OBAMA-articleLargeO vento não está soprando a favor da imagem de Barack Obama, presidente dos Estados Unidos. Quem afirma isso são observadores da cena internacional. Na abertura da 68ª Assembleia Geral das Organizações Unidas – ONU -, em Nova Iorque, ele se viu em situação desconfortável. Em parte, porque disputa a bola com Teerã e Moscou no que se refere aos conflitos nos países do Oriente Médio, especialmente a Síria. Mas também porque foi obrigado a engolir uma dura cobrança da presidente brasileira, Dilma Rousseff, que fez ouvidos de mercador ao pedido que ouviu dele em Moscou, recentemente: “Tem que confiar em mim. Eu sou o presidente dos Estados Unidos”.

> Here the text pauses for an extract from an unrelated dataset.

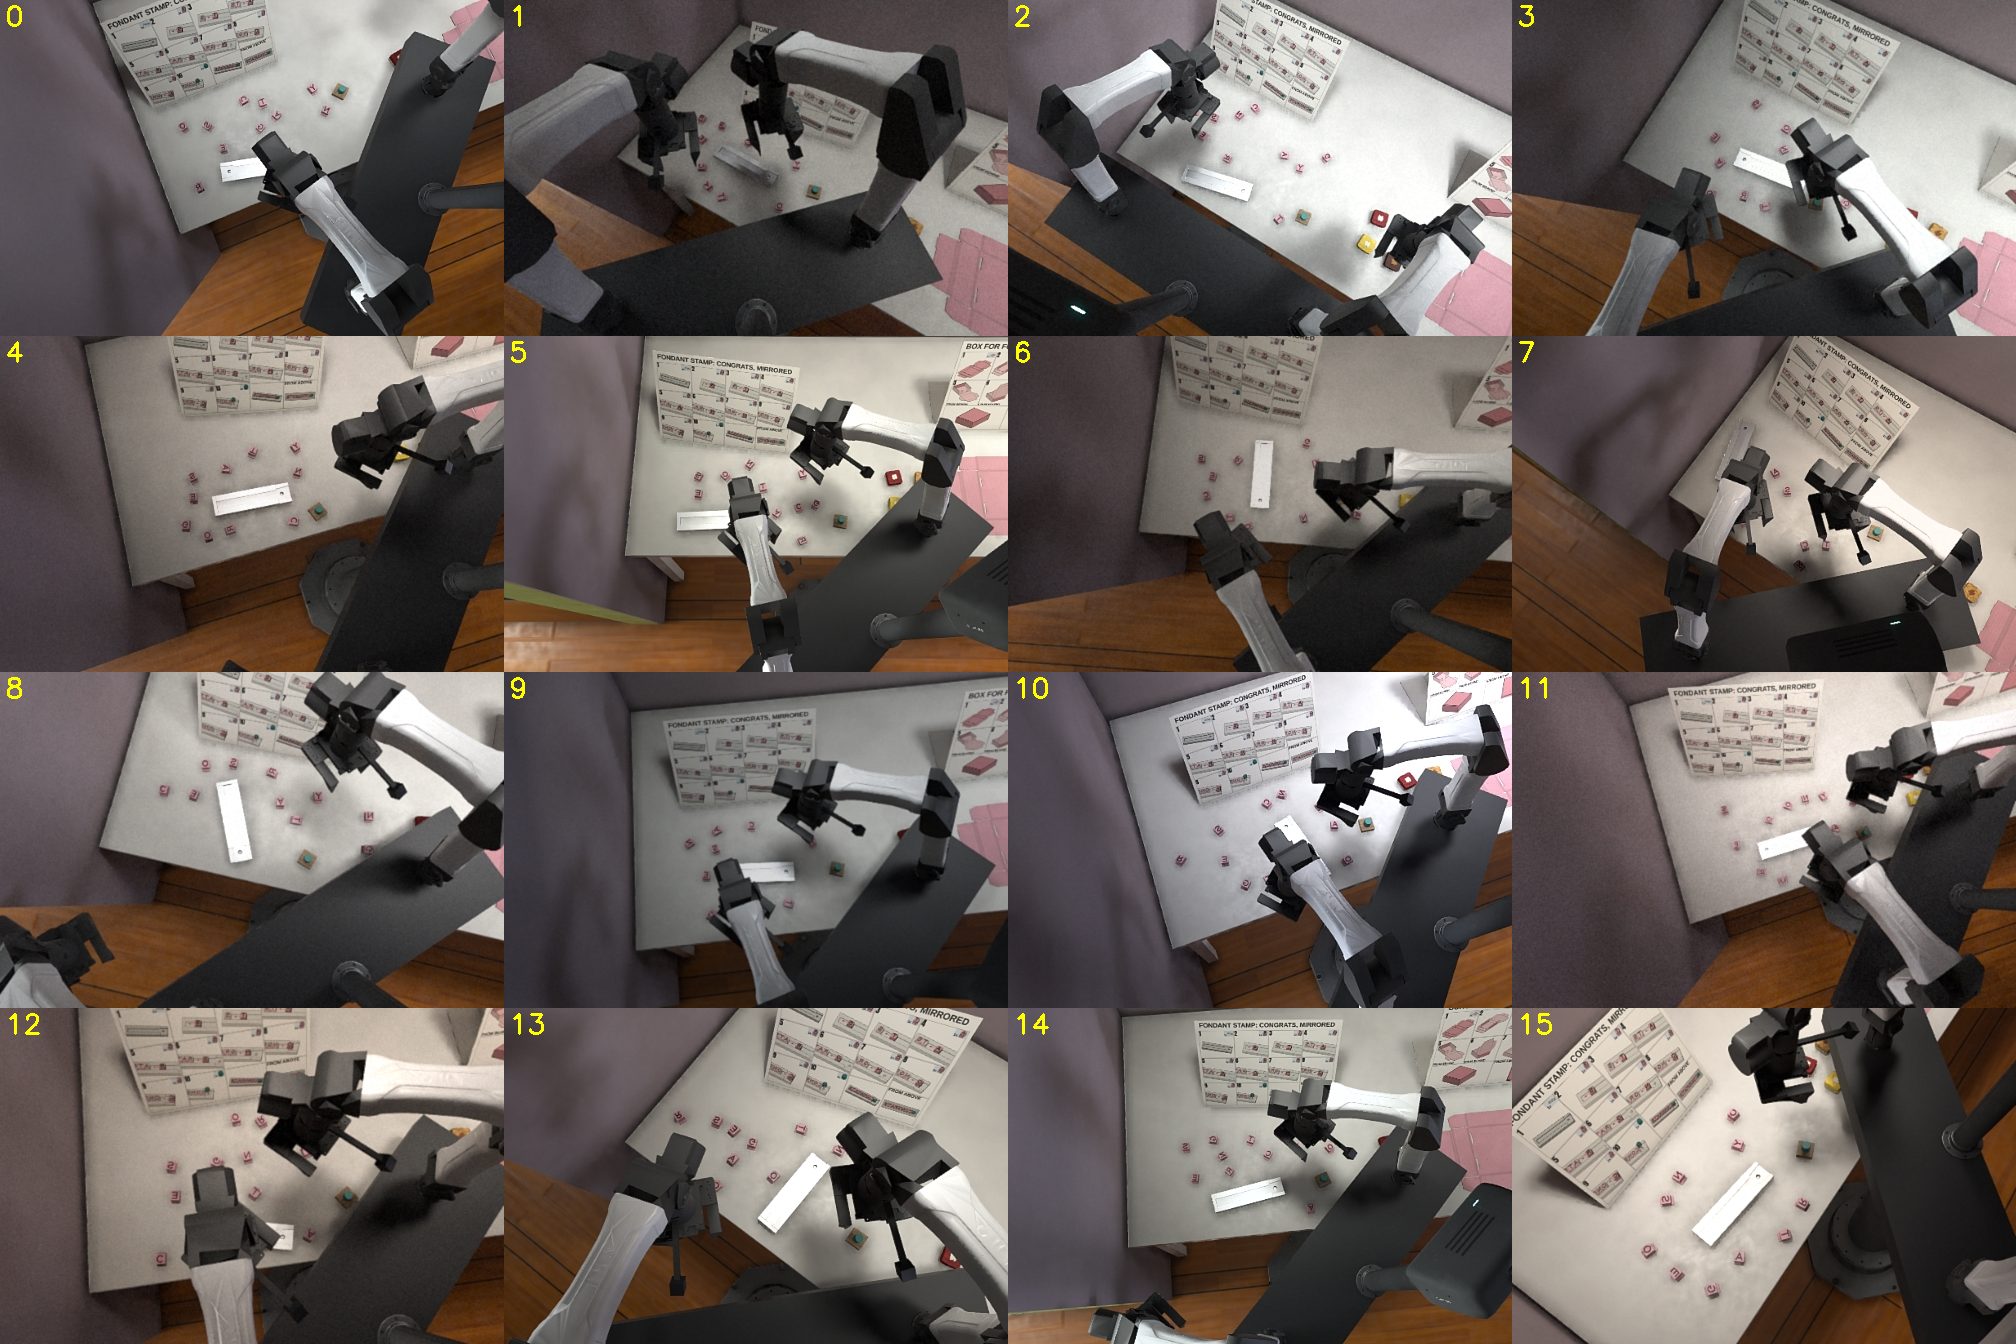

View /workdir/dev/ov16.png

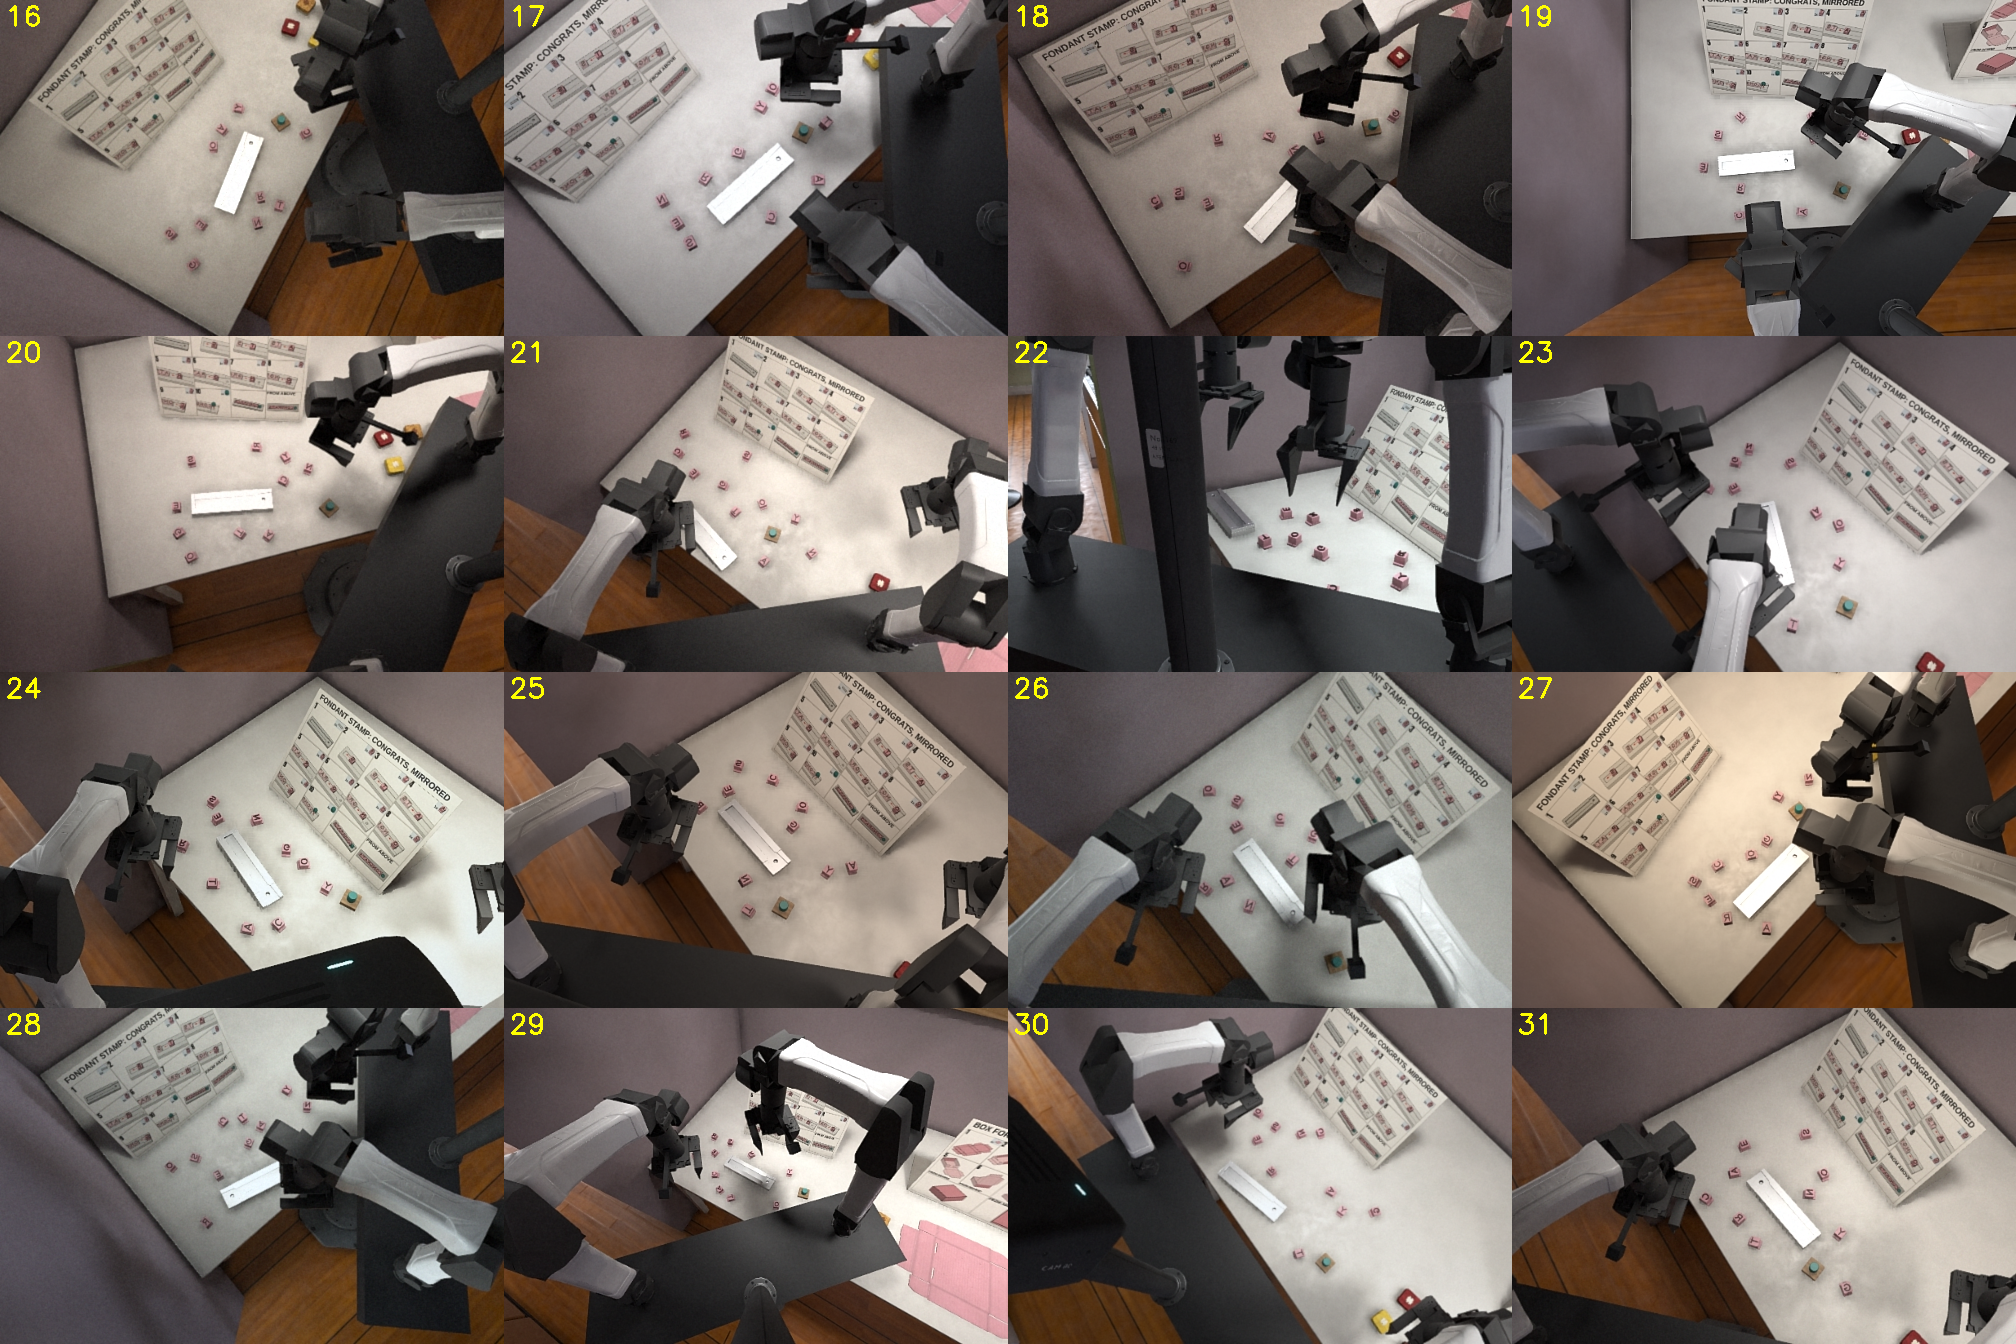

Estariam os astros conspirando para deixá-lo em maus lençóis na cama pública internacional? Não. Obama certamente não iria se apropriar do que já foi alegado pelo “extravagante” – na definição do Wall Street Journal – empresário brasileiro Eike Batista quando seu império foi para as cucuias. Mas cometeu pecado de ingenuidade quem esperava que justificasse, explicasse e pedisse desculpas aos países que seu governo invade através do trabalho laborioso da NSA nos caminhos da internet. Contudo, articulistas do mundo estão de olho nele. Na Alemanha, colheram a impressão de que o homem mais poderoso do mundo está na defensiva.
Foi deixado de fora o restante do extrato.